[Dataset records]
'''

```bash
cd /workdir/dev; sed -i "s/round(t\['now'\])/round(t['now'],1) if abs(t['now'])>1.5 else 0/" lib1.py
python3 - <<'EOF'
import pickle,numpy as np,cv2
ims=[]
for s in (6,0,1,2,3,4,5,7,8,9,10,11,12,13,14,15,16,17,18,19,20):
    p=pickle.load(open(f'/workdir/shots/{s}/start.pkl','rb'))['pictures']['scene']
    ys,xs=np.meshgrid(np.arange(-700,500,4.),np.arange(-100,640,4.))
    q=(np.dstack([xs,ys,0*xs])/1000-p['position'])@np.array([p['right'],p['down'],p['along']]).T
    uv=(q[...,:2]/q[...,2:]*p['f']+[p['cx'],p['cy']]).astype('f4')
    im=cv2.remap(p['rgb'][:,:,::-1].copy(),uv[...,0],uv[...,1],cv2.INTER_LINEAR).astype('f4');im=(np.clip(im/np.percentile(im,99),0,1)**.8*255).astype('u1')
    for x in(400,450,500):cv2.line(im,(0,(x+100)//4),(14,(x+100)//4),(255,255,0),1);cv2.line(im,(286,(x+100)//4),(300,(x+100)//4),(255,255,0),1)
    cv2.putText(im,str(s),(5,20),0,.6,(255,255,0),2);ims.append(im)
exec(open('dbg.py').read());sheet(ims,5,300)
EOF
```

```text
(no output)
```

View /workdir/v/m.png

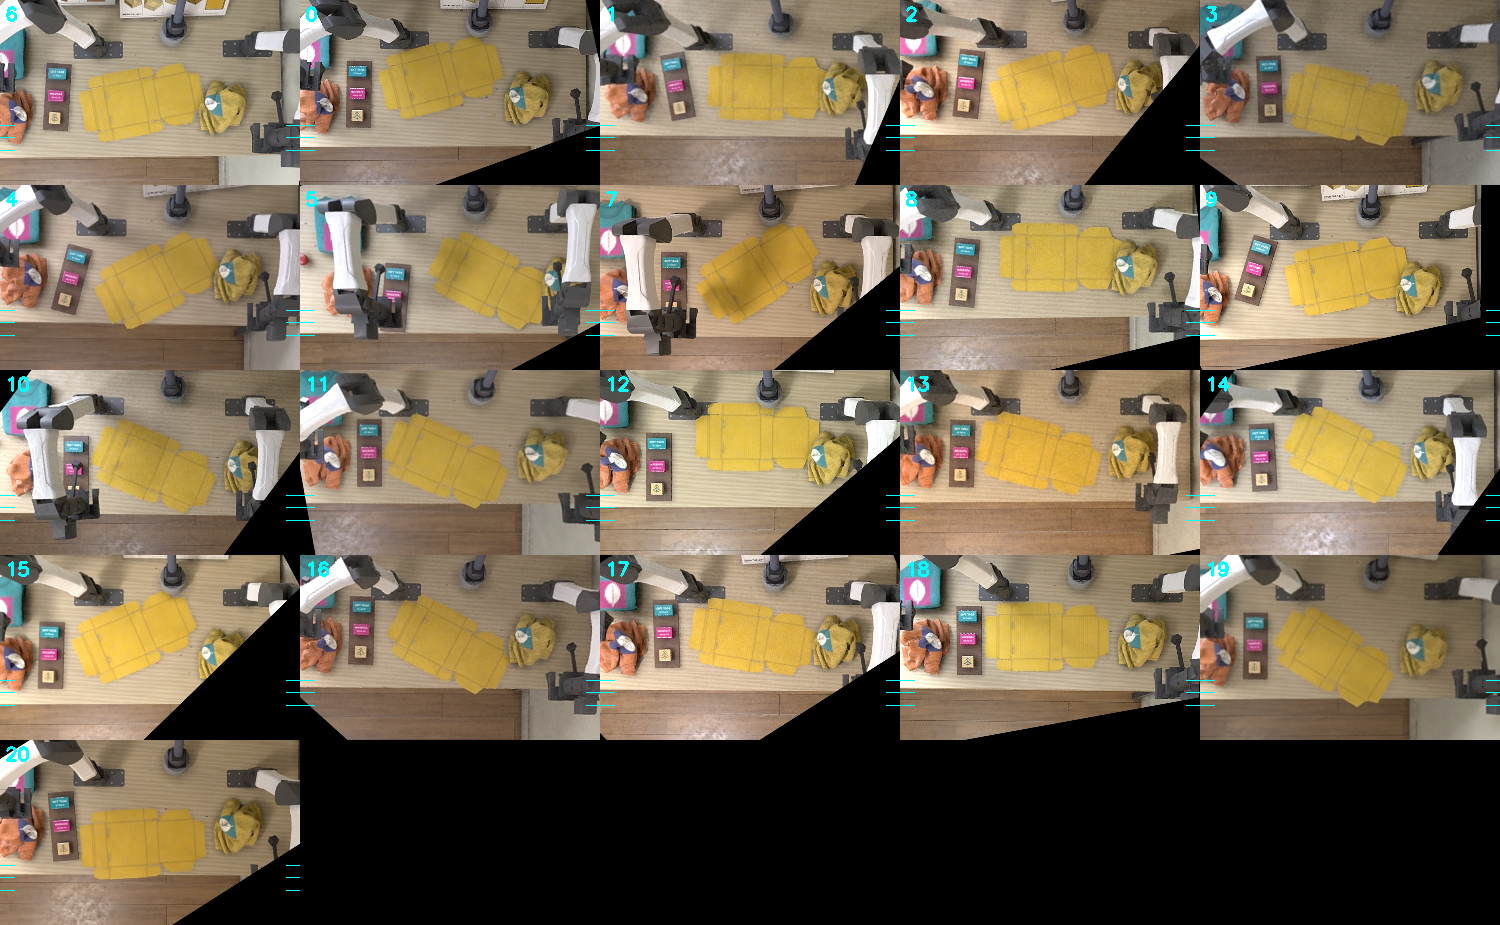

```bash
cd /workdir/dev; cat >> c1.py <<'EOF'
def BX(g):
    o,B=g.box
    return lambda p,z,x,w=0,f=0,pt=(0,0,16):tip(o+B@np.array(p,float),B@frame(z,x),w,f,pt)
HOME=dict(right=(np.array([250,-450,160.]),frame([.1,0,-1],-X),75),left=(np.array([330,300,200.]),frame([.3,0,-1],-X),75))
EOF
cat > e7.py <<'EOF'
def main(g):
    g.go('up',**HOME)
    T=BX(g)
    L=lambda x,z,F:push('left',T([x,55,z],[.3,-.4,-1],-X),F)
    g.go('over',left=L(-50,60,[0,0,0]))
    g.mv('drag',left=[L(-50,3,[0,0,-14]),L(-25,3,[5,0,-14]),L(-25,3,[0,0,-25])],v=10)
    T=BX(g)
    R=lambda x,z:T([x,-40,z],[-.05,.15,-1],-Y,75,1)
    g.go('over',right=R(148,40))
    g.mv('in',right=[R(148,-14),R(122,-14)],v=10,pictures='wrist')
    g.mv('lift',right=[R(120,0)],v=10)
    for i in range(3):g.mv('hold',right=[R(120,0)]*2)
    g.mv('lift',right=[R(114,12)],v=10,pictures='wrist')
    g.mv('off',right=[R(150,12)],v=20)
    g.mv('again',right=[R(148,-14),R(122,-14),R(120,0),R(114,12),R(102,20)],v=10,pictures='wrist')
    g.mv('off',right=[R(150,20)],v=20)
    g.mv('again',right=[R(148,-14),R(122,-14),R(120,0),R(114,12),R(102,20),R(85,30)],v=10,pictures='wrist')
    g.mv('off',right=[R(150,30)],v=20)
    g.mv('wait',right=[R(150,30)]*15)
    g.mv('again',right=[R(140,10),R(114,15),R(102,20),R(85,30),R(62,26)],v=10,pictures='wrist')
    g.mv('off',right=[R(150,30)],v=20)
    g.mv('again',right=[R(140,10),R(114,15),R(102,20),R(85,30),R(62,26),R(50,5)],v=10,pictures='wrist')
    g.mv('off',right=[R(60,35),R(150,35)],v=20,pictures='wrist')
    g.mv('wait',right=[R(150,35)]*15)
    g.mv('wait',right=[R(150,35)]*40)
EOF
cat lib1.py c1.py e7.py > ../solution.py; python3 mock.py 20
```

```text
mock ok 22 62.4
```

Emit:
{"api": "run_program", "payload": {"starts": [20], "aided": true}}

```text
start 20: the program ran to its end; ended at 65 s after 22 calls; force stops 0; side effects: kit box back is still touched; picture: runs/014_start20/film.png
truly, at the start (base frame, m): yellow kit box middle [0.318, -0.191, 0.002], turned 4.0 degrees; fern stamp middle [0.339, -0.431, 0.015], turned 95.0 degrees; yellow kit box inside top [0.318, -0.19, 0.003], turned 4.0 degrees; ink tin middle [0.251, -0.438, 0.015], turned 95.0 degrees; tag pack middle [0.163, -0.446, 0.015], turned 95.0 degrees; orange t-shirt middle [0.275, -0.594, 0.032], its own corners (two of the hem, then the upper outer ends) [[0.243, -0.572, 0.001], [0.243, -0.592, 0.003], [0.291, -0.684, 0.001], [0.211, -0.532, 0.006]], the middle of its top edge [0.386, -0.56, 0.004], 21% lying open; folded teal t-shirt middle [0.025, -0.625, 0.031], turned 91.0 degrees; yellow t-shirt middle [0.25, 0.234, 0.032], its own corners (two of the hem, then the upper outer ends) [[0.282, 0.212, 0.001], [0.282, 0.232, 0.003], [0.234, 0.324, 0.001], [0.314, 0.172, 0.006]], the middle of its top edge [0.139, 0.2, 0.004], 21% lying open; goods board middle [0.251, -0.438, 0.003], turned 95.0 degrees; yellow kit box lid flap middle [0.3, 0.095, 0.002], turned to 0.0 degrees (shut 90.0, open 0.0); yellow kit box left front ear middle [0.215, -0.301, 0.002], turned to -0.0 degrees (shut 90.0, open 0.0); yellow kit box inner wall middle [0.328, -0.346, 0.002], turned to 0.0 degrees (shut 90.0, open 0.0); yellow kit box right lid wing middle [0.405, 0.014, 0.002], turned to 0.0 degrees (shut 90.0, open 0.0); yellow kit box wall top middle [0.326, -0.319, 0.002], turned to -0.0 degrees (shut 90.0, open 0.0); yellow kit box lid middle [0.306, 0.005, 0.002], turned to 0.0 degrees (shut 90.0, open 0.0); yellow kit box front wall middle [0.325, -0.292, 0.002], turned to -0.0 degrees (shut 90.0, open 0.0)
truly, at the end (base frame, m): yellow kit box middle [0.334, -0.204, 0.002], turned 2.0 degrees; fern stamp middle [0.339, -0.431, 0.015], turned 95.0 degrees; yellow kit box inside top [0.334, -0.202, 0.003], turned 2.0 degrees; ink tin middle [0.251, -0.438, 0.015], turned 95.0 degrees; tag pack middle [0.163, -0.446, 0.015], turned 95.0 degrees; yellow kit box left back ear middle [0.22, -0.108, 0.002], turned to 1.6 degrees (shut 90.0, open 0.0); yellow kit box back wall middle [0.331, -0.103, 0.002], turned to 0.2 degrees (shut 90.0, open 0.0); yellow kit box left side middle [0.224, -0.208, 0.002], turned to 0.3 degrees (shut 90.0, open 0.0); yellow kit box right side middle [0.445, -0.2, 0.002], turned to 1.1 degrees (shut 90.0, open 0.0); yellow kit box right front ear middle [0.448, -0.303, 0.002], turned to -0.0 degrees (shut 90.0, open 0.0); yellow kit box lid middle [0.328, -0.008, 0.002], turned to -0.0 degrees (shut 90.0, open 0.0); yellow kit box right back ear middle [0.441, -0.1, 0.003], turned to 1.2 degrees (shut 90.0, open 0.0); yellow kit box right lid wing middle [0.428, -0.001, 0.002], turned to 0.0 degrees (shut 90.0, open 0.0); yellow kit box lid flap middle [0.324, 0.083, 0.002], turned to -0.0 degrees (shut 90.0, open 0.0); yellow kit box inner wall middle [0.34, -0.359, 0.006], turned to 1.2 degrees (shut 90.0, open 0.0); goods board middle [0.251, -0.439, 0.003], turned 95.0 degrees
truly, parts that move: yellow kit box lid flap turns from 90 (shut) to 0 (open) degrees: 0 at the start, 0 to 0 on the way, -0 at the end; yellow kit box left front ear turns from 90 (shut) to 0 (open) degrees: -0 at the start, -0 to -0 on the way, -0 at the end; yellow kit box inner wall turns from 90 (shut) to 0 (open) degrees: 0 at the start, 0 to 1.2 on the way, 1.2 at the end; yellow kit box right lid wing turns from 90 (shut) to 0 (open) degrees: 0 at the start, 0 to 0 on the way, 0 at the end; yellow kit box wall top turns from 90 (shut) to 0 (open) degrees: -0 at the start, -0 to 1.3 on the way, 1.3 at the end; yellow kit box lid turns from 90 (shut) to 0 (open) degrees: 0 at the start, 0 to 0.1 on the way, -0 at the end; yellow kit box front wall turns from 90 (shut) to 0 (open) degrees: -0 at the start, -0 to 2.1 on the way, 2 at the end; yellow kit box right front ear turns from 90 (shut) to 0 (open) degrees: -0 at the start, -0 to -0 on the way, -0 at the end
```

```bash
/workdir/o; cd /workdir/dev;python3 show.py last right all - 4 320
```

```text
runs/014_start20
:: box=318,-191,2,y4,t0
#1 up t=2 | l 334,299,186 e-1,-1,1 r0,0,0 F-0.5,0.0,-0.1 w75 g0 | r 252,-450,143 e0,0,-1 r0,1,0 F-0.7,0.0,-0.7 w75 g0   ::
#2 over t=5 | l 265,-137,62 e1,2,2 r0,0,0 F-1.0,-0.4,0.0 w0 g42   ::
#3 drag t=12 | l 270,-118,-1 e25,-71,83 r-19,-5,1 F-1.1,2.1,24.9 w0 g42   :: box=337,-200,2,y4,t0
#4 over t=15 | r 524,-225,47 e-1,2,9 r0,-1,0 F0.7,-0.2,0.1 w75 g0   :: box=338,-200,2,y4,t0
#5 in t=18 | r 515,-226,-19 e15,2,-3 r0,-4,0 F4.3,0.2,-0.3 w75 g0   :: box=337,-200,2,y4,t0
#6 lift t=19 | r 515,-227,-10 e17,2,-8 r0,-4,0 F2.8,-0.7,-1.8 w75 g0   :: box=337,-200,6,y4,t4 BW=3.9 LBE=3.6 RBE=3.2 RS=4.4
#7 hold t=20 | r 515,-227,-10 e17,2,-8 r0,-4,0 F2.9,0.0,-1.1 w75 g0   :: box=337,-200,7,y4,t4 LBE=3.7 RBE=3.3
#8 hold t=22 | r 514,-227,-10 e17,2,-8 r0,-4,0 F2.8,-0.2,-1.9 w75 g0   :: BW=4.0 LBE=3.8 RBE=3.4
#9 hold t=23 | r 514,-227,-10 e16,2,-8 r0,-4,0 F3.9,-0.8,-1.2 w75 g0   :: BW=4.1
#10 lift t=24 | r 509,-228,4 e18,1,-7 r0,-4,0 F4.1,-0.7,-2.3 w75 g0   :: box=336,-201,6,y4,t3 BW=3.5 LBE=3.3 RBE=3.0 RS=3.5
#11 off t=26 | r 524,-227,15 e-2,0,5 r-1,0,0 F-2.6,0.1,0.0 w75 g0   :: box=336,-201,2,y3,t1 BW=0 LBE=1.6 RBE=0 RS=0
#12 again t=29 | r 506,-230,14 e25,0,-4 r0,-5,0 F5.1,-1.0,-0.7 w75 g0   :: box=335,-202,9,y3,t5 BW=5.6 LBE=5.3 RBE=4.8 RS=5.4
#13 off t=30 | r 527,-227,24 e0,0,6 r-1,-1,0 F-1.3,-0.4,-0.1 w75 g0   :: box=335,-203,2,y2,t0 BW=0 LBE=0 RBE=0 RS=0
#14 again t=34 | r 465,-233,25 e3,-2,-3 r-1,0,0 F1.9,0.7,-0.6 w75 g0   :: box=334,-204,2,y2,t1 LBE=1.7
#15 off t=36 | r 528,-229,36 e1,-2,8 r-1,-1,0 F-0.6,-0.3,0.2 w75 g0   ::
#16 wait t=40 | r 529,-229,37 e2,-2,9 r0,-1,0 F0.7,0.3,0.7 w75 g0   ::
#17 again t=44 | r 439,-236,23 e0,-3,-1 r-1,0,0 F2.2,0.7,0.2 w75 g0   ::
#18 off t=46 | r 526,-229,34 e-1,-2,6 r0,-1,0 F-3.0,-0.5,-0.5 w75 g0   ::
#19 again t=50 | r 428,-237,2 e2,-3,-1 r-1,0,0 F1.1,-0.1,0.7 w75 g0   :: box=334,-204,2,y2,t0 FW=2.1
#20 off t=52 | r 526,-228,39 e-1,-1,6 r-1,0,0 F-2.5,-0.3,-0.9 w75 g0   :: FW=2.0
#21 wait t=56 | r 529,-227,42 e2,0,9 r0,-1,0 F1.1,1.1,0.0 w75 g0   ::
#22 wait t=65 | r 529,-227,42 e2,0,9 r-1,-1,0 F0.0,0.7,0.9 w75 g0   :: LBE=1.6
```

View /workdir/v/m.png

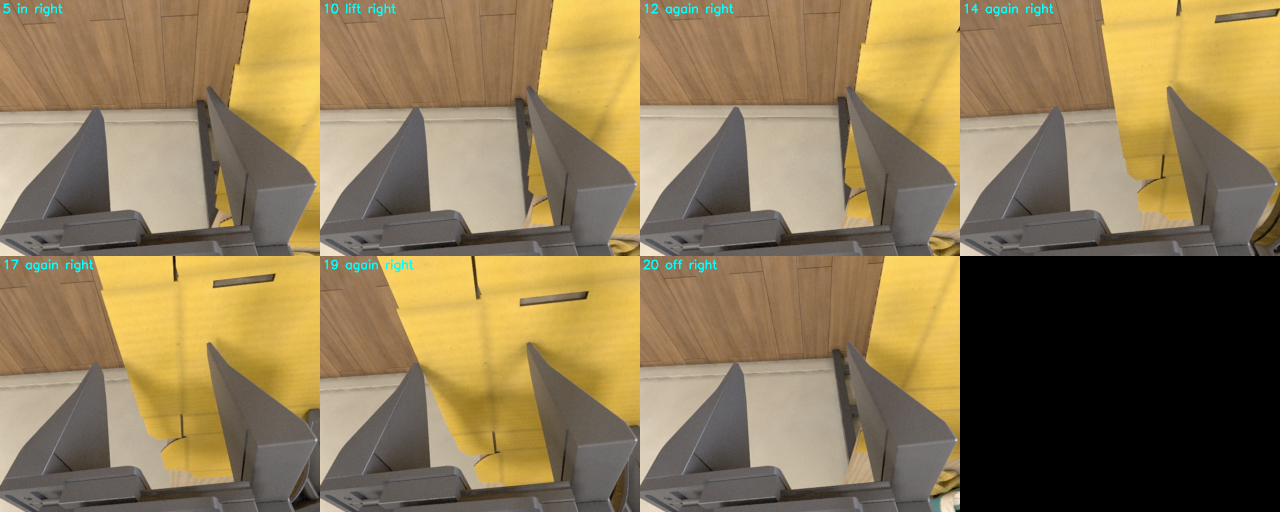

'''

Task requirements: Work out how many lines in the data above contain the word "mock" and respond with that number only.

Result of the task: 2